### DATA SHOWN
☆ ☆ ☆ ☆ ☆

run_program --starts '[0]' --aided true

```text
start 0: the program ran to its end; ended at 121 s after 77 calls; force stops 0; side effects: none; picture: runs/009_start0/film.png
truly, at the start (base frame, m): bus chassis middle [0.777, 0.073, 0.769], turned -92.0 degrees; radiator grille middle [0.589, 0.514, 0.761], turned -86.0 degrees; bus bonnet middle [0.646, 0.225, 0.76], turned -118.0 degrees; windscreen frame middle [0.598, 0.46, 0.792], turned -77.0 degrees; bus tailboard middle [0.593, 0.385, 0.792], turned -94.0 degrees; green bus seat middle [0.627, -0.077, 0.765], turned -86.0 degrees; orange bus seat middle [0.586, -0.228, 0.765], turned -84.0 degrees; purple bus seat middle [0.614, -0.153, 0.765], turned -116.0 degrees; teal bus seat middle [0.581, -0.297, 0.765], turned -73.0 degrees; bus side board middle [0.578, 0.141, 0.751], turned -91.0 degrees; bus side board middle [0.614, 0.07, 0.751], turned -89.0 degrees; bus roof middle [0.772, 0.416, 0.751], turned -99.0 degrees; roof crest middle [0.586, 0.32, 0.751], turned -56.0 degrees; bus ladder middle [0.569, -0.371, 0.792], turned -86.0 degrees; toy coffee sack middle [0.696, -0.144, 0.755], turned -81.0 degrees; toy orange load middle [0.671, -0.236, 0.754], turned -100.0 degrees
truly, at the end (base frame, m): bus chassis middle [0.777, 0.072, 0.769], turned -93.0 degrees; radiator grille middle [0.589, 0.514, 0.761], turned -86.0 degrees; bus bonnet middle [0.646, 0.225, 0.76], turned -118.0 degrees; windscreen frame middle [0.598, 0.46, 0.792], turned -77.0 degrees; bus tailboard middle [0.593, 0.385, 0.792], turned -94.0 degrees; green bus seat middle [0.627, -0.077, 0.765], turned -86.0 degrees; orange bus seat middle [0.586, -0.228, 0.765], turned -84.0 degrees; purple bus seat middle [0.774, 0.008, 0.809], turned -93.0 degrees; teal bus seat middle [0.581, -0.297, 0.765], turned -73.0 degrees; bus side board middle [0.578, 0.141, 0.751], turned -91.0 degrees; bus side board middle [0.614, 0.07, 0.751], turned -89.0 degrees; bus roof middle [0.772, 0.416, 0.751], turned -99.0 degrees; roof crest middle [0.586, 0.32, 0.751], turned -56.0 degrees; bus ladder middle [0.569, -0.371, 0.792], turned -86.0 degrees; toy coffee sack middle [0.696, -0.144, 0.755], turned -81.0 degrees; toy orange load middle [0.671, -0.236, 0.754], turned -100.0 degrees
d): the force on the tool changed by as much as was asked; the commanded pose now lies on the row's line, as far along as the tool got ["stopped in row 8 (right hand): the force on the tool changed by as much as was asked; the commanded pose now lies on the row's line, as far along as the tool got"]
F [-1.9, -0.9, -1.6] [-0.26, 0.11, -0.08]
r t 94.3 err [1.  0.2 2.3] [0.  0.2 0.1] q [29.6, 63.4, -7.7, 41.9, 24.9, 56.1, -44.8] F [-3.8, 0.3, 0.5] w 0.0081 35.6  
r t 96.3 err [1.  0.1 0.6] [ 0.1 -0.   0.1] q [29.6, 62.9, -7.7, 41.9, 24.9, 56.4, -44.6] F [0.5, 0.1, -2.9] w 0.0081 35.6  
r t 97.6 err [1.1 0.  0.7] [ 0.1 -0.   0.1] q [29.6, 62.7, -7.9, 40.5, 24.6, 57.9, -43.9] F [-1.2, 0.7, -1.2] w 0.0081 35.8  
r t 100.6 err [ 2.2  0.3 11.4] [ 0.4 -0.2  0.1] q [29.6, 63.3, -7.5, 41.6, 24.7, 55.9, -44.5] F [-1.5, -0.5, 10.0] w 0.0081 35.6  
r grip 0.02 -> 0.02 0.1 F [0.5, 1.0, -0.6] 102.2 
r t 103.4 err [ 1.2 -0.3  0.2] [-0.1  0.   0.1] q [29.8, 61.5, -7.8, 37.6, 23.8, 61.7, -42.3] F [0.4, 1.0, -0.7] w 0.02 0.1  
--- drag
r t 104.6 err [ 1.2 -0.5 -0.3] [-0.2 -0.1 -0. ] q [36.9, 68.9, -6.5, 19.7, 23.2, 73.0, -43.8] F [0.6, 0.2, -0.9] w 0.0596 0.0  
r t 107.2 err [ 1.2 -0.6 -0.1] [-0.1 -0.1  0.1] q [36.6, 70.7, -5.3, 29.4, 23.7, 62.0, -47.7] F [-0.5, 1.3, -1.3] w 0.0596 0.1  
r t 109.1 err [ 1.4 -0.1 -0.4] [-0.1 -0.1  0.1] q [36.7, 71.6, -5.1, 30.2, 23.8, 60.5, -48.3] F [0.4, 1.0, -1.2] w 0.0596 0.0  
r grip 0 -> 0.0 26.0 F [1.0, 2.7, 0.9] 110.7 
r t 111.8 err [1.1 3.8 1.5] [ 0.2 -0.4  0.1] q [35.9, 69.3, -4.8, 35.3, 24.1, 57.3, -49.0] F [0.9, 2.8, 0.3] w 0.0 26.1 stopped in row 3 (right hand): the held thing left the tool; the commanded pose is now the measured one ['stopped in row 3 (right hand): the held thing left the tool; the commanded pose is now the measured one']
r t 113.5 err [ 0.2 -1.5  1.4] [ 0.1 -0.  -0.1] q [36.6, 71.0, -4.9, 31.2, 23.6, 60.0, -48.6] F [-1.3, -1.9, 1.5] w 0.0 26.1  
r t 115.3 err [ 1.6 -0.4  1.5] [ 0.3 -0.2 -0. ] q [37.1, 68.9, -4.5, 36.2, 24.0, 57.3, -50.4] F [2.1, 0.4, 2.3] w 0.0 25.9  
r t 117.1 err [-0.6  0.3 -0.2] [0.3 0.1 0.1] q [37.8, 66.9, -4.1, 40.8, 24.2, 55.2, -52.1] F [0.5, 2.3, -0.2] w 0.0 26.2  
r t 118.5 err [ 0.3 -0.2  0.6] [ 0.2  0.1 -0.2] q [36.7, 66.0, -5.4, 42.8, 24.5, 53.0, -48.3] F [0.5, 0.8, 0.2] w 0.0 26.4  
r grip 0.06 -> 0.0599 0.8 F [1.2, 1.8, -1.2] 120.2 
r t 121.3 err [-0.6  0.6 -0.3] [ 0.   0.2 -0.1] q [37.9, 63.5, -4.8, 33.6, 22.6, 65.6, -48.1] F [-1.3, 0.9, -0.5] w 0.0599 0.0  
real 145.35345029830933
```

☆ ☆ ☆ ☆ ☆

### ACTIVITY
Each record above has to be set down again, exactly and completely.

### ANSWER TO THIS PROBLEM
run_program --starts '[0]' --aided true

```text
start 0: the program ran to its end; ended at 121 s after 77 calls; force stops 0; side effects: none; picture: runs/009_start0/film.png
truly, at the start (base frame, m): bus chassis middle [0.777, 0.073, 0.769], turned -92.0 degrees; radiator grille middle [0.589, 0.514, 0.761], turned -86.0 degrees; bus bonnet middle [0.646, 0.225, 0.76], turned -118.0 degrees; windscreen frame middle [0.598, 0.46, 0.792], turned -77.0 degrees; bus tailboard middle [0.593, 0.385, 0.792], turned -94.0 degrees; green bus seat middle [0.627, -0.077, 0.765], turned -86.0 degrees; orange bus seat middle [0.586, -0.228, 0.765], turned -84.0 degrees; purple bus seat middle [0.614, -0.153, 0.765], turned -116.0 degrees; teal bus seat middle [0.581, -0.297, 0.765], turned -73.0 degrees; bus side board middle [0.578, 0.141, 0.751], turned -91.0 degrees; bus side board middle [0.614, 0.07, 0.751], turned -89.0 degrees; bus roof middle [0.772, 0.416, 0.751], turned -99.0 degrees; roof crest middle [0.586, 0.32, 0.751], turned -56.0 degrees; bus ladder middle [0.569, -0.371, 0.792], turned -86.0 degrees; toy coffee sack middle [0.696, -0.144, 0.755], turned -81.0 degrees; toy orange load middle [0.671, -0.236, 0.754], turned -100.0 degrees
truly, at the end (base frame, m): bus chassis middle [0.777, 0.072, 0.769], turned -93.0 degrees; radiator grille middle [0.589, 0.514, 0.761], turned -86.0 degrees; bus bonnet middle [0.646, 0.225, 0.76], turned -118.0 degrees; windscreen frame middle [0.598, 0.46, 0.792], turned -77.0 degrees; bus tailboard middle [0.593, 0.385, 0.792], turned -94.0 degrees; green bus seat middle [0.627, -0.077, 0.765], turned -86.0 degrees; orange bus seat middle [0.586, -0.228, 0.765], turned -84.0 degrees; purple bus seat middle [0.774, 0.008, 0.809], turned -93.0 degrees; teal bus seat middle [0.581, -0.297, 0.765], turned -73.0 degrees; bus side board middle [0.578, 0.141, 0.751], turned -91.0 degrees; bus side board middle [0.614, 0.07, 0.751], turned -89.0 degrees; bus roof middle [0.772, 0.416, 0.751], turned -99.0 degrees; roof crest middle [0.586, 0.32, 0.751], turned -56.0 degrees; bus ladder middle [0.569, -0.371, 0.792], turned -86.0 degrees; toy coffee sack middle [0.696, -0.144, 0.755], turned -81.0 degrees; toy orange load middle [0.671, -0.236, 0.754], turned -100.0 degrees
d): the force on the tool changed by as much as was asked; the commanded pose now lies on the row's line, as far along as the tool got ["stopped in row 8 (right hand): the force on the tool changed by as much as was asked; the commanded pose now lies on the row's line, as far along as the tool got"]
F [-1.9, -0.9, -1.6] [-0.26, 0.11, -0.08]
r t 94.3 err [1.  0.2 2.3] [0.  0.2 0.1] q [29.6, 63.4, -7.7, 41.9, 24.9, 56.1, -44.8] F [-3.8, 0.3, 0.5] w 0.0081 35.6  
r t 96.3 err [1.  0.1 0.6] [ 0.1 -0.   0.1] q [29.6, 62.9, -7.7, 41.9, 24.9, 56.4, -44.6] F [0.5, 0.1, -2.9] w 0.0081 35.6  
r t 97.6 err [1.1 0.  0.7] [ 0.1 -0.   0.1] q [29.6, 62.7, -7.9, 40.5, 24.6, 57.9, -43.9] F [-1.2, 0.7, -1.2] w 0.0081 35.8  
r t 100.6 err [ 2.2  0.3 11.4] [ 0.4 -0.2  0.1] q [29.6, 63.3, -7.5, 41.6, 24.7, 55.9, -44.5] F [-1.5, -0.5, 10.0] w 0.0081 35.6  
r grip 0.02 -> 0.02 0.1 F [0.5, 1.0, -0.6] 102.2 
r t 103.4 err [ 1.2 -0.3  0.2] [-0.1  0.   0.1] q [29.8, 61.5, -7.8, 37.6, 23.8, 61.7, -42.3] F [0.4, 1.0, -0.7] w 0.02 0.1  
--- drag
r t 104.6 err [ 1.2 -0.5 -0.3] [-0.2 -0.1 -0. ] q [36.9, 68.9, -6.5, 19.7, 23.2, 73.0, -43.8] F [0.6, 0.2, -0.9] w 0.0596 0.0  
r t 107.2 err [ 1.2 -0.6 -0.1] [-0.1 -0.1  0.1] q [36.6, 70.7, -5.3, 29.4, 23.7, 62.0, -47.7] F [-0.5, 1.3, -1.3] w 0.0596 0.1  
r t 109.1 err [ 1.4 -0.1 -0.4] [-0.1 -0.1  0.1] q [36.7, 71.6, -5.1, 30.2, 23.8, 60.5, -48.3] F [0.4, 1.0, -1.2] w 0.0596 0.0  
r grip 0 -> 0.0 26.0 F [1.0, 2.7, 0.9] 110.7 
r t 111.8 err [1.1 3.8 1.5] [ 0.2 -0.4  0.1] q [35.9, 69.3, -4.8, 35.3, 24.1, 57.3, -49.0] F [0.9, 2.8, 0.3] w 0.0 26.1 stopped in row 3 (right hand): the held thing left the tool; the commanded pose is now the measured one ['stopped in row 3 (right hand): the held thing left the tool; the commanded pose is now the measured one']
r t 113.5 err [ 0.2 -1.5  1.4] [ 0.1 -0.  -0.1] q [36.6, 71.0, -4.9, 31.2, 23.6, 60.0, -48.6] F [-1.3, -1.9, 1.5] w 0.0 26.1  
r t 115.3 err [ 1.6 -0.4  1.5] [ 0.3 -0.2 -0. ] q [37.1, 68.9, -4.5, 36.2, 24.0, 57.3, -50.4] F [2.1, 0.4, 2.3] w 0.0 25.9  
r t 117.1 err [-0.6  0.3 -0.2] [0.3 0.1 0.1] q [37.8, 66.9, -4.1, 40.8, 24.2, 55.2, -52.1] F [0.5, 2.3, -0.2] w 0.0 26.2  
r t 118.5 err [ 0.3 -0.2  0.6] [ 0.2  0.1 -0.2] q [36.7, 66.0, -5.4, 42.8, 24.5, 53.0, -48.3] F [0.5, 0.8, 0.2] w 0.0 26.4  
r grip 0.06 -> 0.0599 0.8 F [1.2, 1.8, -1.2] 120.2 
r t 121.3 err [-0.6  0.6 -0.3] [ 0.   0.2 -0.1] q [37.9, 63.5, -4.8, 33.6, 22.6, 65.6, -48.1] F [-1.3, 0.9, -0.5] w 0.0599 0.0  
real 145.35345029830933
```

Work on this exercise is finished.